More than 2 million Yemeni children under the age of 5 are expected to endure acute malnutrition in 2021, four United Nations agencies said on Friday. These agencies also urged stakeholders to end the years-long conflict that has brought the country to the brink of famine.

The U.N. report warned that nearly one in six of those kids — 400,000 of the 2.3 million — are at risk of death due to severe acute malnutrition this year, a significant increase from last year’s estimates. The report also said a lack of funds was hampering humanitarian programs in Yemen, as donor nations have failed to make good on their commitments.
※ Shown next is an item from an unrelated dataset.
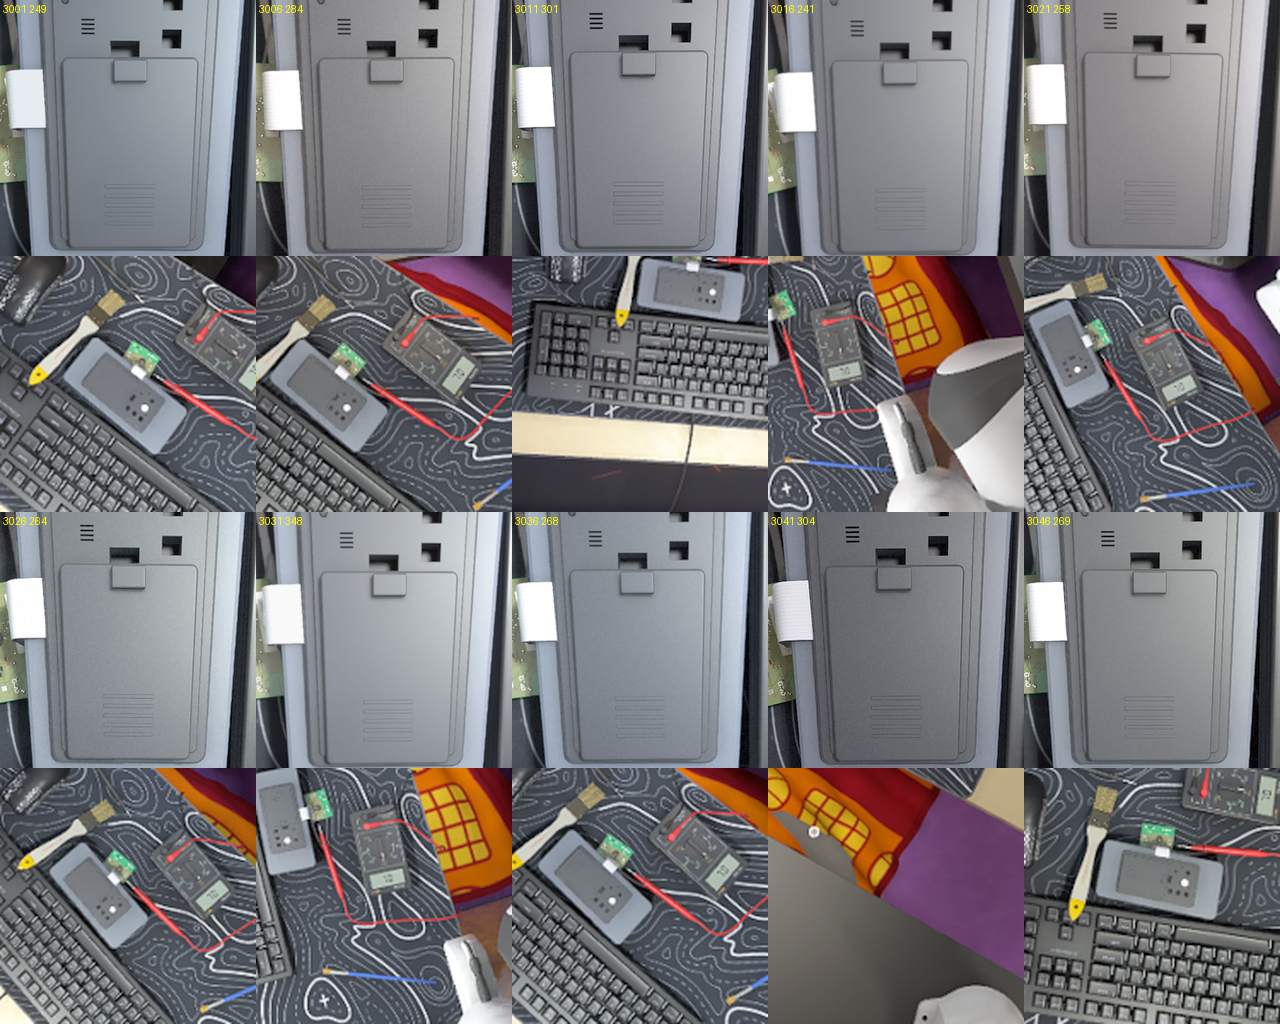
“These numbers are yet another cry for help from Yemen, where each malnourished child also means a family struggling to survive,” said David Beasley, executive director of the World Food Programme, which jointly issued the report with the Food and Agriculture Organisation, Unicef and the World Health Organisation (WHO). “The crisis in Yemen is a toxic mix of conflict, economic collapse and a severe shortage of funding,” Beasley explained. In 2020, humanitarian programmes in Yemen received only $1.9 billion of the required $3.4bn, the report said. UNICEF estimates that virtually all of Yemen’s 12m children require some sort of assistance. This can include food aid, health services, clean water, schooling and cash grants to help the poorest families scrape by. “But there is a solution to hunger, and that’s food and an end to the violence,” Beasley said.

“Malnourished children are more vulnerable to diseases . It is a vicious and often deadly cycle, but with relatively cheap and simple interventions, many lives can be saved,” said WHO Director-General Tedros Adhanom Ghebreyesus. Yemenis have suffered six years of bloodshed, destruction and humanitarian catastrophe. In 2014, the Iran-allied Houthi rebels seized the capital and much of the country’s north.